– Бывало, когда жив был, хорошо все это так было, тихо, весело… В будни дома сидишь, шьешь на девочку, на мужа. В праздники пирог спечешь, коньяку купишь; он увидит, – обрадуется. "Вот, скажет, Шурочка, молодец! Дай, я тебя поцелую!" Коньяк он, можно сказать, обожал… Вечером вместе в Зоологический, бывало, поедем… Хорошо, Танечка, замужем жить. О деньгах не думаешь, никого не боишься, один тебе хозяин – муж. Никому в обиду тебя не даст… Вот бы тебе поскорей выйти!
– Я скоро выйду.
– Да ну? – Александра Михайловна заглянула в улыбавшееся лицо Тани. – Петра Иваныча видаешь?
– Как же! С тех пор как, помните, вы у меня были, три раза приходил. Дура я такая, бог знает, что тогда подумала. А у него вправду тетка хворала, больше ничего. Недавно даже померла, хоронил в воскресенье… Сядем здесь!
Они сели на скамейку бульвара около Шестой линии. Окна магазинов были темны, только в мелочных лавочках светились огни. По бульвару двигалась праздничная толпа. Заморосил мелкий дождь. Туманная паутина наседала на город и становилась все гуще. Электрический фонарь на перекрестке, сияя ярким огнем, шипел и жужжал, как будто громадная голубая муха запуталась в туманной паутине и билась, не в силах вырваться.
– Август месяц теперь, – сказала Таня. – В октябре или ноябре венчаться будем, он сам сказал. Отбудет службу, и сейчас же в артельщики, ему уж обещали. И сто рублей к тому времени будут готовы.
– Ну, дай тебе бог!
Таня оживилась.
– А правда, Александра Михайловна, красивый он? Всякий, кто ни посмотрит, удивляется. Из всей команды его наперед ставят на смотрах. Все девушки на него заглядываются. А он говорит: "Никого мне не надо, только тебя, говорит, одну я люблю…" И, знаете, я вам уж всю правду скажу: я беременна от него. Третий месяц… Ребеночек будет у нас. Правда, смешно?

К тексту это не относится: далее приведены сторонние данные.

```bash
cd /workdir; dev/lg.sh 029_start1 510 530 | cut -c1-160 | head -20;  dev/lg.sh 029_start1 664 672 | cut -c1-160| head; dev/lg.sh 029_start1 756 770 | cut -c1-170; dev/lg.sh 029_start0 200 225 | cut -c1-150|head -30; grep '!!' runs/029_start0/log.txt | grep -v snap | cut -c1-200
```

Она не стыдилась, гордая своей любовью. Она радостно улыбалась и рассказывала без конца. На пушистых золотых волосах осели мелкие капельки дождя, от круглого лица веяло счастьем. И казалось, сквозь холодный осенний туман светится теплая, счастливая весна. Александра Михайловна расспрашивала, давала советы, и на душе ее тоже становилось тепло и чисто.
Ярко-синий огонь в фонаре шумел и жужжал и бессильно бился, плотно охваченный мутным туманом.
– Ну, Танечка, домой пора… Пойдем!
Они встали. Мимо со смехом прошла компания из двух девушек и трех кавалеров. В темноте блеснули золотые буквы на черно-оранжевом околыше матросской фуражки.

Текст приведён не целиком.